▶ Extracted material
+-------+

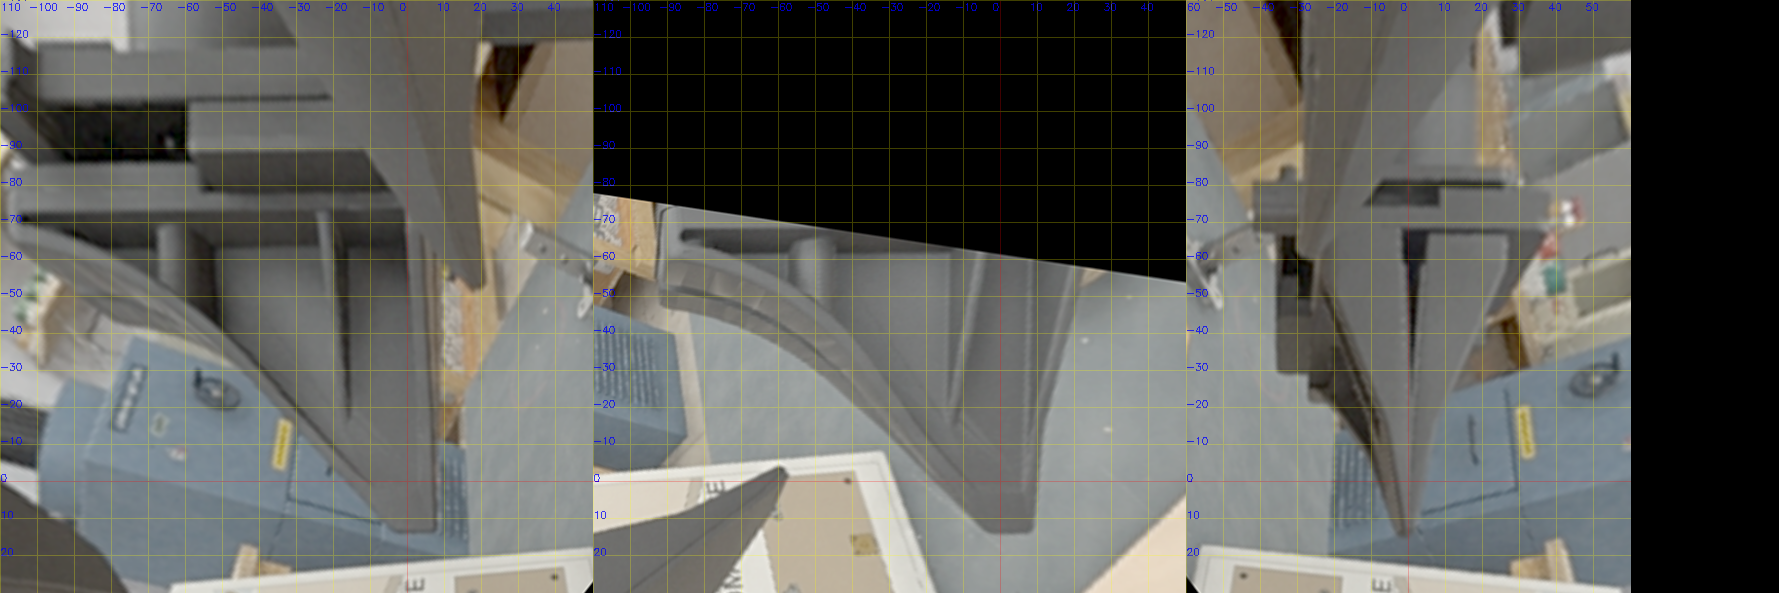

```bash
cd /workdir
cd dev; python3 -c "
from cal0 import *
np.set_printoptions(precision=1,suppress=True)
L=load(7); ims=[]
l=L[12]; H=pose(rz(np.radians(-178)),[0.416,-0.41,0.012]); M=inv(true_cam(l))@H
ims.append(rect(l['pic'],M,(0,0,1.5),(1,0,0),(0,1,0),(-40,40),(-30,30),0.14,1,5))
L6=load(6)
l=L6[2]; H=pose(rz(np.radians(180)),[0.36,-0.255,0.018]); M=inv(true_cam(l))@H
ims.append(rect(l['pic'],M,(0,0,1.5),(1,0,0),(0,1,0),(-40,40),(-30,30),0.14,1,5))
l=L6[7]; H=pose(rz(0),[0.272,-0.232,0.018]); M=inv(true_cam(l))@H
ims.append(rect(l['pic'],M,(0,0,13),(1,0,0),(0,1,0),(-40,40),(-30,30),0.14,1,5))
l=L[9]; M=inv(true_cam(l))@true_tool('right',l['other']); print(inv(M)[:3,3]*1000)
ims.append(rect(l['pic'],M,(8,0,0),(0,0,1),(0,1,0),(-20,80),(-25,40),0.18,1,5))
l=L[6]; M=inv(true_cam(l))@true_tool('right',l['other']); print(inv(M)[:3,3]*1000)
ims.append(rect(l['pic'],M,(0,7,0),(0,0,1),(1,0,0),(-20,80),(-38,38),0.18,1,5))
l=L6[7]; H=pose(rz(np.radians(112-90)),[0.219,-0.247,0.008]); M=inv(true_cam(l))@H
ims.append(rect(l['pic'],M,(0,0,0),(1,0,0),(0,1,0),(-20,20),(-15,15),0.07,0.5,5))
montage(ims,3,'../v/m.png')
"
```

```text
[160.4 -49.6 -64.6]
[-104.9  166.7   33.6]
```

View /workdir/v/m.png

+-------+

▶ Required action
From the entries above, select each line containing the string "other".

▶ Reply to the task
l=L[9]; M=inv(true_cam(l))@true_tool('right',l['other']); print(inv(M)[:3,3]*1000)
l=L[6]; M=inv(true_cam(l))@true_tool('right',l['other']); print(inv(M)[:3,3]*1000)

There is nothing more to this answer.